Los nazis, la quema de libros y la bestialidad a través de la historia


«DONDE SE QUEMEN LIBROS, SE TERMINARÁ, INEVITABLEMENTE, QUEMANDO SERES HUMANOS»

(Heinrich Heine)

No creo que sea posible afirmar que los nacional-socialistas (lindo y rimbombante nombre para un partido político, aunque un tanto incoherente) tuvieron la originalidad de presentar semejante espectáculo al pueblo alemán. La historia de nuestra humanidad abunda en actos de barbarie, y entre ellos, las quemas públicas de libros.

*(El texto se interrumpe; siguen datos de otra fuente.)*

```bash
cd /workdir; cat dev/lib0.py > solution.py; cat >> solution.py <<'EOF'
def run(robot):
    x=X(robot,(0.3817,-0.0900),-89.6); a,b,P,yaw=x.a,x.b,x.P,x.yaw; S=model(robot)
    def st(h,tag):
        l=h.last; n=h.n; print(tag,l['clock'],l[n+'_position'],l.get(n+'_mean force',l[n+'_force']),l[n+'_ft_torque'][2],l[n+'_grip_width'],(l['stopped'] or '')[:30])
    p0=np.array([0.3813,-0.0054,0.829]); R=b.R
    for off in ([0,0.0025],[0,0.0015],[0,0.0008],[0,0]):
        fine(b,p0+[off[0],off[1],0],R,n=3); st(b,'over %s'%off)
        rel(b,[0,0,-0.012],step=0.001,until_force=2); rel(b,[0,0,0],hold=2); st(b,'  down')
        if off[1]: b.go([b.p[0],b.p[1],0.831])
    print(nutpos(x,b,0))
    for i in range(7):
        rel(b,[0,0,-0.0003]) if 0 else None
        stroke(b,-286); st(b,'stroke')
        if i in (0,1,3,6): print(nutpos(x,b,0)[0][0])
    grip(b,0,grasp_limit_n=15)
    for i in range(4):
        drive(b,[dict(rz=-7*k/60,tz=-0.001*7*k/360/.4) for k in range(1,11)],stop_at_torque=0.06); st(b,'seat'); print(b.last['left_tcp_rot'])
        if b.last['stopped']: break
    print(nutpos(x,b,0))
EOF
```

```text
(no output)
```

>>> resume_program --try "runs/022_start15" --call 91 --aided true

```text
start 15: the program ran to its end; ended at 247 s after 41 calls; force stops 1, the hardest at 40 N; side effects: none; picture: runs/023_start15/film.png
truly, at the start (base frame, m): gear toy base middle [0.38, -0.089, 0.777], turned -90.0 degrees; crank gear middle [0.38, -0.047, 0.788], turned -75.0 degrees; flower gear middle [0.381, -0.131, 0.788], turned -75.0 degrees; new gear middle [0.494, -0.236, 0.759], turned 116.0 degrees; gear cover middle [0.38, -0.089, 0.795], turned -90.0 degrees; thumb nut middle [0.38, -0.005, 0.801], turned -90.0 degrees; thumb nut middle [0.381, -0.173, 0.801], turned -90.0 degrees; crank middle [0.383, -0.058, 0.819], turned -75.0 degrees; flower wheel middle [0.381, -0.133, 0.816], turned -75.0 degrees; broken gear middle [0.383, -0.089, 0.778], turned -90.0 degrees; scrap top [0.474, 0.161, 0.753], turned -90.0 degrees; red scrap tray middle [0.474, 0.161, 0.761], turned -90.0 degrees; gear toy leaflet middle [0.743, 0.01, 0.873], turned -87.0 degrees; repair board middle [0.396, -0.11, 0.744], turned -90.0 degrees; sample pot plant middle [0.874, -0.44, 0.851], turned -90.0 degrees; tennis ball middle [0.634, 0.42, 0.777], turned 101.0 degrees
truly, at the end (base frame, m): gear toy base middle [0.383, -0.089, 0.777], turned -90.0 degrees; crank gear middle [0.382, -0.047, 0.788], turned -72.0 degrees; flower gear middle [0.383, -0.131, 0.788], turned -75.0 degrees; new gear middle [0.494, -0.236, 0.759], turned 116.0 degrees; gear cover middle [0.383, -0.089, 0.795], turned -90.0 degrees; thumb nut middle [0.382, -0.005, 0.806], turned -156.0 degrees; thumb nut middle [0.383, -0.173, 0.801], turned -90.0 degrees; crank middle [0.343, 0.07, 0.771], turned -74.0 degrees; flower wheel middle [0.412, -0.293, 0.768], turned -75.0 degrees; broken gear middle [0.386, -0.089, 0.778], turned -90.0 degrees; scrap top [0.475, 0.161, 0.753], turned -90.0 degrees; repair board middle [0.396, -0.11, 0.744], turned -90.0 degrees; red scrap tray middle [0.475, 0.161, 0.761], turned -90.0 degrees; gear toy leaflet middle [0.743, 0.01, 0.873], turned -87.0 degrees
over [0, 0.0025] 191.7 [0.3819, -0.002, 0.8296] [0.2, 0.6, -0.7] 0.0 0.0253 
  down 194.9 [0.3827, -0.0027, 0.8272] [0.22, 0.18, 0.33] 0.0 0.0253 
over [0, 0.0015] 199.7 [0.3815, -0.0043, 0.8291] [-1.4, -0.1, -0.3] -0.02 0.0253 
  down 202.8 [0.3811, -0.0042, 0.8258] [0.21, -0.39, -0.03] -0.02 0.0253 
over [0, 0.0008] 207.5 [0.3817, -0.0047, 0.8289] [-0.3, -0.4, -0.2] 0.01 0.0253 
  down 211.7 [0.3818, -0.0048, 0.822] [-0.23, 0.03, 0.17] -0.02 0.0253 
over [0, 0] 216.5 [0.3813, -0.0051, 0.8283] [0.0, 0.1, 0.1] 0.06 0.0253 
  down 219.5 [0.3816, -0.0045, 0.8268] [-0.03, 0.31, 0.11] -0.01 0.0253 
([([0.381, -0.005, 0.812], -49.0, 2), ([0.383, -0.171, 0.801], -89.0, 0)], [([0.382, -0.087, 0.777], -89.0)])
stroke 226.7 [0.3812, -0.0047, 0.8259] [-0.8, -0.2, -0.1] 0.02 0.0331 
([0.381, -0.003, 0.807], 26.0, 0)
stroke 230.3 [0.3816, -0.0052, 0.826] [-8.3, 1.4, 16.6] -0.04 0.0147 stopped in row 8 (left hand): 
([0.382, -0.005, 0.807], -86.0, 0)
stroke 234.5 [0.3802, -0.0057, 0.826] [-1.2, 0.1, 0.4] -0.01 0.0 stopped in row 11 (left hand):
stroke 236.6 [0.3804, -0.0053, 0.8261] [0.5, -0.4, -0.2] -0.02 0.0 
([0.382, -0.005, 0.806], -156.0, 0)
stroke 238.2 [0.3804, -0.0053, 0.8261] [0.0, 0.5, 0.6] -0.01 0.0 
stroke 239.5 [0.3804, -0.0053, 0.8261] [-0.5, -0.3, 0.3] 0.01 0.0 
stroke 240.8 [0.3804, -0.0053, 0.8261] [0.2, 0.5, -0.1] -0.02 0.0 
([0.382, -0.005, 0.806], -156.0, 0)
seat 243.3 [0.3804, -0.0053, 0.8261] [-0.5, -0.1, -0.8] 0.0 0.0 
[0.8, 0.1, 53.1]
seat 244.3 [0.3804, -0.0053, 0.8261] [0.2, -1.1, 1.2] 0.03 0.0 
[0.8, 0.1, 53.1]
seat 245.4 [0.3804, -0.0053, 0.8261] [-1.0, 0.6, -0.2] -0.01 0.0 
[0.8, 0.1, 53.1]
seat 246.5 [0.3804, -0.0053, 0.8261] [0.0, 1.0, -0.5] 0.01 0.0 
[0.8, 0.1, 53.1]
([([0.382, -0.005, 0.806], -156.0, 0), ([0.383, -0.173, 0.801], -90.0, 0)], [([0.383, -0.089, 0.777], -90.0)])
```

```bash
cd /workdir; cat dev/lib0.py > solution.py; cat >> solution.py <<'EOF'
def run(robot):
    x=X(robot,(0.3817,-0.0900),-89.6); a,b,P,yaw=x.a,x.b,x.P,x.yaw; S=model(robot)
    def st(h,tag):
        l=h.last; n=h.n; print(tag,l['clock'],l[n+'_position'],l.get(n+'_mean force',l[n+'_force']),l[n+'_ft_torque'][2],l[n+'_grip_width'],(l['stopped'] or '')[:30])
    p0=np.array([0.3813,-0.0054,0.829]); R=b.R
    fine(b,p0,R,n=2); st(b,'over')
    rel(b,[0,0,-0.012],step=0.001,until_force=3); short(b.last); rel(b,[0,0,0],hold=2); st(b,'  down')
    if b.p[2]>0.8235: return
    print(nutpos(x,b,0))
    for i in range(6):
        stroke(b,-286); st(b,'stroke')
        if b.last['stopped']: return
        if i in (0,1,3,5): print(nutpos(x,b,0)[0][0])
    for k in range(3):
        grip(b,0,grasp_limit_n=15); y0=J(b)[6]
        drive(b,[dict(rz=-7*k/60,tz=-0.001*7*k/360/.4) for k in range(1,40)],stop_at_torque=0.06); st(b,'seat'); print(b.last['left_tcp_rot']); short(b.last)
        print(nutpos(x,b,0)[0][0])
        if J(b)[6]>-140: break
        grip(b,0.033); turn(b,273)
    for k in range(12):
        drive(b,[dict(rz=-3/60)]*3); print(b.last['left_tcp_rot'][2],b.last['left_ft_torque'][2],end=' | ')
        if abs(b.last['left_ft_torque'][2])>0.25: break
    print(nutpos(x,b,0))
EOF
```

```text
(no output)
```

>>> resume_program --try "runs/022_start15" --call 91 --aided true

Lo que sí puede afirmarse es que fueron los primeros en montar un «show esclarecedor» de ese jaez en el siglo XX.

Tal vez.

Pero lo que resulta un tanto irónico es que fue precisamente un alemán, 500 años antes, el que generó una de las más profundas e importantes revoluciones intelectuales de toda la historia de la humanidad.

Se llamaba Gutenberg e inventó la imprenta de tipos movibles, con lo que proveyó al género humano de uno de los más preciados logros, la posibilidad de dejar impresa la palabra que expresaba un pensamiento, una idea… y personalmente creo que ese invento fue muchísimo más revolucionario y trascendental que la computadora personal.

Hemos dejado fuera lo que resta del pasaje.